Terkait dengan isu pengepungan masjid oleh aparat kepolisian saat terjadi kericuhan, Ahmad Luthfi membantah informasi yang beredar tersebut. Dia menyebut ada pihak-pihak yang melakukan framing dan membuat foto serta potongan video saat polisi berjaga di sekitar masjid agar menjadi viral.
"Di video viral polisi melakukan penyerbuan terhadap masjid, (ini) tidak (benar). Perlu kami luruskan, tidak ada pengepungan masjid. (Justru) yang di dalam kami amankan," imbuhnya.

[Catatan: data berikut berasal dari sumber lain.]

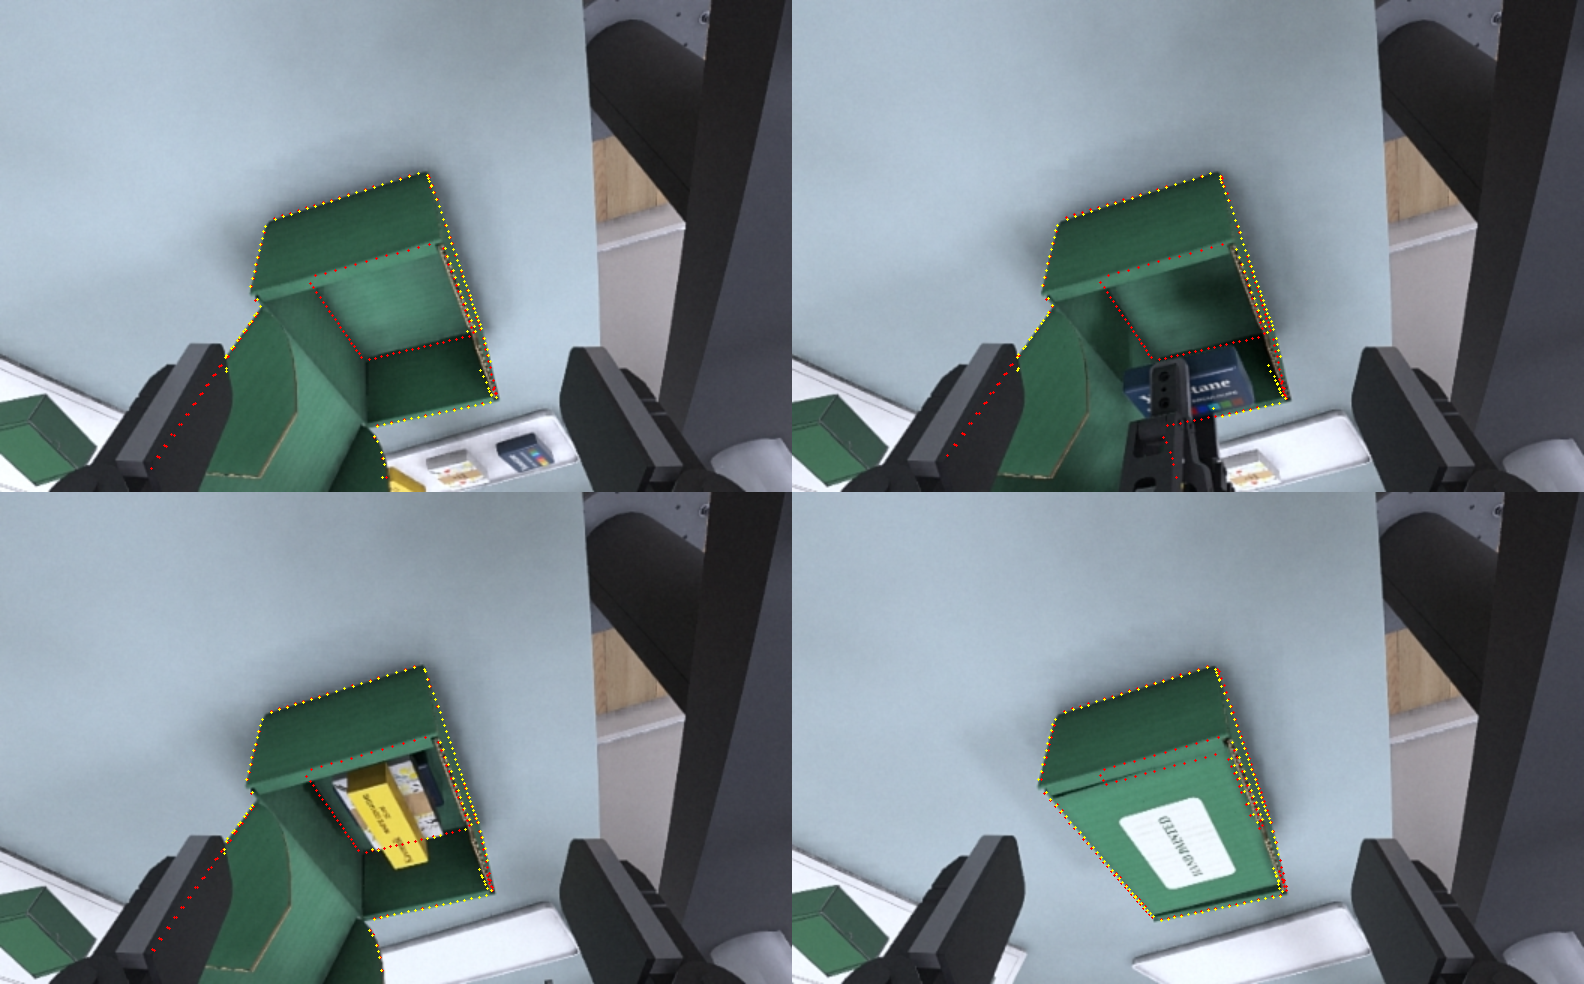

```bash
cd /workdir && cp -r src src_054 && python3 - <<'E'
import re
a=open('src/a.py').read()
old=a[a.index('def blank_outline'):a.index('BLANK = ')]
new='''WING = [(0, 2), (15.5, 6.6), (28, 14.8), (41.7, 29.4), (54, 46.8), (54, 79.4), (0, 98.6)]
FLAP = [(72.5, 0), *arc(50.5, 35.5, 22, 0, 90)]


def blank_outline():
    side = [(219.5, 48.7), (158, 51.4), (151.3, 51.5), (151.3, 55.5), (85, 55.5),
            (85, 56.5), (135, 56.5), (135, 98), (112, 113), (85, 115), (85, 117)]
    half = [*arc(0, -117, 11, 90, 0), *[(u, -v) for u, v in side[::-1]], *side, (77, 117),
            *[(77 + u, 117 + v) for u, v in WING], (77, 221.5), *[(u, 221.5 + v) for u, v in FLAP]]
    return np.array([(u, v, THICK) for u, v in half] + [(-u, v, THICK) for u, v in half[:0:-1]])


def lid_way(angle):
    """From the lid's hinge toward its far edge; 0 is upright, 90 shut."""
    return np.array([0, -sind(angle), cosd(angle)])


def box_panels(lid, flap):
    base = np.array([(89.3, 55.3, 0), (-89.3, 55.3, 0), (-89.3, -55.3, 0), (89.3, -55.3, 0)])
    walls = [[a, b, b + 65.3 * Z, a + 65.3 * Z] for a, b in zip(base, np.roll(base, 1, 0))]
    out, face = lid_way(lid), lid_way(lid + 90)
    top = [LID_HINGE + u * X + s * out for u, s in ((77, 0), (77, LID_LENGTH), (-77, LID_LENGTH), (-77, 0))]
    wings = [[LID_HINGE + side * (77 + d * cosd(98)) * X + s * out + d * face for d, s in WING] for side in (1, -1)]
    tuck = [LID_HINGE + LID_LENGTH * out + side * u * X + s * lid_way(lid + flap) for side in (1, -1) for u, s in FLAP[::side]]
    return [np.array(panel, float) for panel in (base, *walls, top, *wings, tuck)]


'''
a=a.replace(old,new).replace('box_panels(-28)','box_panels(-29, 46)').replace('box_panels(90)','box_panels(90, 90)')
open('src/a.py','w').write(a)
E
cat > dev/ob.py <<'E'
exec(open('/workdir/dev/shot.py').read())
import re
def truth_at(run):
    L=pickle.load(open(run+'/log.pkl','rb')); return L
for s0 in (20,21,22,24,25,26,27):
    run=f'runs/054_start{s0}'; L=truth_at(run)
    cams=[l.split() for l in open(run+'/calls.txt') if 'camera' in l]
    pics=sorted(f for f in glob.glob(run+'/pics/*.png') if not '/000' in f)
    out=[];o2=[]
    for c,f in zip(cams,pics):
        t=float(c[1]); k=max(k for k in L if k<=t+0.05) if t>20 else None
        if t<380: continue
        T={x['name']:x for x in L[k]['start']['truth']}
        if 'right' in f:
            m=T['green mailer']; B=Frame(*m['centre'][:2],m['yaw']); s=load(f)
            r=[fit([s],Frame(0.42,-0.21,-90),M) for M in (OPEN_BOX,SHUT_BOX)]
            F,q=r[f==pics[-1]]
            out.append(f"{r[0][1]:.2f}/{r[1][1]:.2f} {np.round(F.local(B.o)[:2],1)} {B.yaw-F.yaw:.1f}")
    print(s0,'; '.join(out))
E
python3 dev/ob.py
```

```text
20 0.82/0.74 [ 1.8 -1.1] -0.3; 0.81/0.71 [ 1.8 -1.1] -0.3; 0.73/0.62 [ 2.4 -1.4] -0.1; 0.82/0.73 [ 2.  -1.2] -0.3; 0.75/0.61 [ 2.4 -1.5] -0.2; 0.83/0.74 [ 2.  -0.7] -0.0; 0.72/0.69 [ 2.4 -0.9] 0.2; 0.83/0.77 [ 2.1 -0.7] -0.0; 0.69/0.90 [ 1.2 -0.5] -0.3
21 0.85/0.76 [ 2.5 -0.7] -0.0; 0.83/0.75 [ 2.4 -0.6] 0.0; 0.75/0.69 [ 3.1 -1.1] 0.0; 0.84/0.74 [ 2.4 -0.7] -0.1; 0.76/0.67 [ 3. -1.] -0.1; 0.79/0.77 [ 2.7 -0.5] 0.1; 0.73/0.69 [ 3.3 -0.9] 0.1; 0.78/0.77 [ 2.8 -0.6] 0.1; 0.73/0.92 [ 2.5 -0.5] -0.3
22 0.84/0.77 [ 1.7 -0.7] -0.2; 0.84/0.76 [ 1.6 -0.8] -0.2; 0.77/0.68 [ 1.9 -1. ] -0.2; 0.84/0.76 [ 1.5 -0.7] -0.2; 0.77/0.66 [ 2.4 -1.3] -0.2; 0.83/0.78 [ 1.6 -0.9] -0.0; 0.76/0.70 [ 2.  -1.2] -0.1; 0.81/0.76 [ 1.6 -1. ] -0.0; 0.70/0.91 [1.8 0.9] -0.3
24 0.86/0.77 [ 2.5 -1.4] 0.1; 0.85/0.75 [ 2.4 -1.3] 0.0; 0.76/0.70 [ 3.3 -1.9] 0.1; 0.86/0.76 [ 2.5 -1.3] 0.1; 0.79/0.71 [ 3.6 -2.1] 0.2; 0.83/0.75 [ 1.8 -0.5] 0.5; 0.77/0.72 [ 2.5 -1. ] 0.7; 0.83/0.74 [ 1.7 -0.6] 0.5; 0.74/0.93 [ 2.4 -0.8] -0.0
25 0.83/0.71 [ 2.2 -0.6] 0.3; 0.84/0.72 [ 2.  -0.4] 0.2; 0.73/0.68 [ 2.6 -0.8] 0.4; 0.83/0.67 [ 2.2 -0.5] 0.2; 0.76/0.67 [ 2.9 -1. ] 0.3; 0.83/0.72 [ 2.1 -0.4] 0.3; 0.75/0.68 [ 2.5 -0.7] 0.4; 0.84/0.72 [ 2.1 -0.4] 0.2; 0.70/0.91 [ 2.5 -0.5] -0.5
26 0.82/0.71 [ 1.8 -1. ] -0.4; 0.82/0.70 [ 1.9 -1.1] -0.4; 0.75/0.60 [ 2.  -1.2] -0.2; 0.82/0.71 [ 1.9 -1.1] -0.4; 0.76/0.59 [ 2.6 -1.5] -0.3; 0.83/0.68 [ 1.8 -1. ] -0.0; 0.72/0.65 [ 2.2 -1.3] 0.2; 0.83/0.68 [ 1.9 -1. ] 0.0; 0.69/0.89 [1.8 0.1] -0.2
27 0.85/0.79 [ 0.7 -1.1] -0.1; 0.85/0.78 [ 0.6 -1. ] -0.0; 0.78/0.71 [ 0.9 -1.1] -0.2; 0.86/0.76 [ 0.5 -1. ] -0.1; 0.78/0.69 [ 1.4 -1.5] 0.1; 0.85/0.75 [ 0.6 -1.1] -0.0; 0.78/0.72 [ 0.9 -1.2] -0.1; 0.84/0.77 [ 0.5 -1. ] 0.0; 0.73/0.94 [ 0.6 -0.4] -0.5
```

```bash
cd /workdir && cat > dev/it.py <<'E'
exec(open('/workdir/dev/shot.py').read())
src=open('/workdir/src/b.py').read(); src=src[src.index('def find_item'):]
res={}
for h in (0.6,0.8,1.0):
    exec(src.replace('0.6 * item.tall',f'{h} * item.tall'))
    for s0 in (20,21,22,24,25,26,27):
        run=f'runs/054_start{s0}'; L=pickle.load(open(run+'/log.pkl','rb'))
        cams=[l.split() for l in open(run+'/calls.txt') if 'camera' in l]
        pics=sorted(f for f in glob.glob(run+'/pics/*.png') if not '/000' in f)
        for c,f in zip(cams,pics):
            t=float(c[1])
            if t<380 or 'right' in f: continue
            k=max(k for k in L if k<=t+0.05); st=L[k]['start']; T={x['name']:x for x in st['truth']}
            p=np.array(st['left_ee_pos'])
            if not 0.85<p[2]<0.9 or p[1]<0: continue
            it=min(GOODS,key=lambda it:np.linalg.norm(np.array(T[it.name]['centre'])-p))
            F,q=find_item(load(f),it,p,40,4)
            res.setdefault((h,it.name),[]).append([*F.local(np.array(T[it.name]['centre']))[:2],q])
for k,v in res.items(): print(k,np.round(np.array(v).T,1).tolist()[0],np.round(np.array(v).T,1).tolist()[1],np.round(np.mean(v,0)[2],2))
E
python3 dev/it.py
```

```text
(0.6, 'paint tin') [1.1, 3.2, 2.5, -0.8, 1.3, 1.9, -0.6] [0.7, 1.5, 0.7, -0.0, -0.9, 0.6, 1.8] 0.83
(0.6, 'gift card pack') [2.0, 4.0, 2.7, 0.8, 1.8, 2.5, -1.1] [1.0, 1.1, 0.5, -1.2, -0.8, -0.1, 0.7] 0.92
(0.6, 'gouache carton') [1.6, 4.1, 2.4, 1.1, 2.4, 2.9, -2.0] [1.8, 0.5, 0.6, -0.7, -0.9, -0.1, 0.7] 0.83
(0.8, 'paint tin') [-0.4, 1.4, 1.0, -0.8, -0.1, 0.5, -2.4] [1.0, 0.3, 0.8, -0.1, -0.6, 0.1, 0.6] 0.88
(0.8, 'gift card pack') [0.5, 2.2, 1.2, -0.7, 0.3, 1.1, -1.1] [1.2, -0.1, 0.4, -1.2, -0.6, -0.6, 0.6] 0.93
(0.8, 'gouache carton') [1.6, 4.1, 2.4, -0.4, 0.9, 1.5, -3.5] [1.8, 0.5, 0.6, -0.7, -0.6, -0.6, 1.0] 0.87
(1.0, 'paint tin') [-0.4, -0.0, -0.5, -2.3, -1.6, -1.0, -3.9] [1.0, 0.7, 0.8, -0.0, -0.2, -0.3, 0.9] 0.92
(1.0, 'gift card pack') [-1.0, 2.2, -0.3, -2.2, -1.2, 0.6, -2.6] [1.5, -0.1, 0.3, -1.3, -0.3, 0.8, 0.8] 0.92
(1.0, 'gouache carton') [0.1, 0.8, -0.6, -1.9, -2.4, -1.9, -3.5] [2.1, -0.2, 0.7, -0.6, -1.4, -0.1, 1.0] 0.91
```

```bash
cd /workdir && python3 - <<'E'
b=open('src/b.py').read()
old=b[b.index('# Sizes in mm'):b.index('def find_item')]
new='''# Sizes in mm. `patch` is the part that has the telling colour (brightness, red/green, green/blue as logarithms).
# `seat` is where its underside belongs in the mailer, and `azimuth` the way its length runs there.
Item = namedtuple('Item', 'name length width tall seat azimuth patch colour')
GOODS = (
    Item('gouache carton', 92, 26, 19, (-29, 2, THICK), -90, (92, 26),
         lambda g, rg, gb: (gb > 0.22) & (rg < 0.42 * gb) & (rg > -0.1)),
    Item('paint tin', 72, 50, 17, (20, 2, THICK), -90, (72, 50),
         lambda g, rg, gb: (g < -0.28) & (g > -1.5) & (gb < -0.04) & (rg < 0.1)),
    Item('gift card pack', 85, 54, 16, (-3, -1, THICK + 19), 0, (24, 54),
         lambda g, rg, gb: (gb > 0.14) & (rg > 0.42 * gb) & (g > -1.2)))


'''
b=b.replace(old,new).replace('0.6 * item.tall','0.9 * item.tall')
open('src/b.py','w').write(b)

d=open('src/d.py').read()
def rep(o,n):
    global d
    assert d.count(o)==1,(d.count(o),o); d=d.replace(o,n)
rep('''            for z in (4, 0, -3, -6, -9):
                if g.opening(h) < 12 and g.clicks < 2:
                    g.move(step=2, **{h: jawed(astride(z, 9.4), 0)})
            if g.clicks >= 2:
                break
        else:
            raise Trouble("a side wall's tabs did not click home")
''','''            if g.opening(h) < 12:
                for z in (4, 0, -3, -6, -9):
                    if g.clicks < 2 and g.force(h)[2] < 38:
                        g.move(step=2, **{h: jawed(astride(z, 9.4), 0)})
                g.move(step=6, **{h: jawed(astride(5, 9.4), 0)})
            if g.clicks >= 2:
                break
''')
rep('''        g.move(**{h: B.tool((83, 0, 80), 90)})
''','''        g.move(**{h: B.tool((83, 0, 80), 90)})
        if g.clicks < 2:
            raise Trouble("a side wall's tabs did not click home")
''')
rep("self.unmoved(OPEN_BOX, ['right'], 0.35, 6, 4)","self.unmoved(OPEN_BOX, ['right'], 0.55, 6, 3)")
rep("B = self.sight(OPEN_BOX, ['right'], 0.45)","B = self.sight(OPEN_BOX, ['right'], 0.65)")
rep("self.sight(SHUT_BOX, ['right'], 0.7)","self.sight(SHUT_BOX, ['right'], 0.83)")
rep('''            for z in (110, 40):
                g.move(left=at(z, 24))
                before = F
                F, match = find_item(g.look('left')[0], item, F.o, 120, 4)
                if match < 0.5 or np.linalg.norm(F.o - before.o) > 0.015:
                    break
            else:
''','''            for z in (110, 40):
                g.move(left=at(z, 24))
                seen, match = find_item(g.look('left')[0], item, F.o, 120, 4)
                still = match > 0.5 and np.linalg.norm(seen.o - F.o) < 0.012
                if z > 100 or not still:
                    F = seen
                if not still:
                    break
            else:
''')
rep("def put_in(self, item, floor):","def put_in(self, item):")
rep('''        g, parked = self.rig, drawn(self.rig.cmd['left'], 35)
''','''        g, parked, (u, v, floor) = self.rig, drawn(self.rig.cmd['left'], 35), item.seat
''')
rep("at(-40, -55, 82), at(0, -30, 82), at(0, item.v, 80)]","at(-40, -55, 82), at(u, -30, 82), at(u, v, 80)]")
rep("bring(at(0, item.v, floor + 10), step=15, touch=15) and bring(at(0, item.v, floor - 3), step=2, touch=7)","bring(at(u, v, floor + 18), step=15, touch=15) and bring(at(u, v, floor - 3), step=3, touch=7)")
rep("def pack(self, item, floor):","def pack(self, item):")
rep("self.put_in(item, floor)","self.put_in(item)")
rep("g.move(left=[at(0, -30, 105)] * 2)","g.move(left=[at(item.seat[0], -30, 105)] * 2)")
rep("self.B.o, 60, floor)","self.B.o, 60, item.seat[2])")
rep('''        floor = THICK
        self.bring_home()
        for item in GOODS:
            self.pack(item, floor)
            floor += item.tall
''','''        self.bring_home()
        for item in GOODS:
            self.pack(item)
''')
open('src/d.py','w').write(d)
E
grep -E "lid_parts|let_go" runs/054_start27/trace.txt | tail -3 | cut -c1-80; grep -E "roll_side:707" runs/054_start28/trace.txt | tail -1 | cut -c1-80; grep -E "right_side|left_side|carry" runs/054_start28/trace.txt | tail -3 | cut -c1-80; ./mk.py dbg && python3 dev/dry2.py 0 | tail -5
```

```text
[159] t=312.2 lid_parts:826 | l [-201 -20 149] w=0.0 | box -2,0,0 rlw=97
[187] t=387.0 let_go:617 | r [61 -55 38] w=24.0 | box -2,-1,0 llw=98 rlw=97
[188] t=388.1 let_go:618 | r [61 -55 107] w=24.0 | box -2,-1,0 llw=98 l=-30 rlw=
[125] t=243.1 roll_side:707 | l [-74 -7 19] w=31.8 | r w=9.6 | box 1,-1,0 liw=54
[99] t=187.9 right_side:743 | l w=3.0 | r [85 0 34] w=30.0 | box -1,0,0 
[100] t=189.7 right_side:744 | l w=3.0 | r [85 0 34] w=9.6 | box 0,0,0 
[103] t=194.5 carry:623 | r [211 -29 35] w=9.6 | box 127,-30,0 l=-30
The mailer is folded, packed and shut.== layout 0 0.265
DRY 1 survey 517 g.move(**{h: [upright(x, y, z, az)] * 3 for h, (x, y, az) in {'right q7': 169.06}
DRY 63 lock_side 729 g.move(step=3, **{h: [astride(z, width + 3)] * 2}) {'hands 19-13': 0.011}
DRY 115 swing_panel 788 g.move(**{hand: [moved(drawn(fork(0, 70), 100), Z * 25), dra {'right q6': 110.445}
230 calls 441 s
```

Pada saat itu, lanjutnya, terjadi aksi pengejaran dari warga yang setuju dengan pengukuran terhadap warga yang menolak pengukuran. Warga yang menolak pengukuran itu pun berlari masuk ke dalam masjid. Melihat potensi benturan itu, polisi justru akhirnya melindungi warga yang berada di dalam masjid dari kejaran.
"Sekali lagi, kegiatan sesuai SOP, tidak ada penembakan, tidak ada kekerasan., prinsipnya, Polda Jateng memfasilitasi kegiatan pengukuran (tanah)," tandasnya.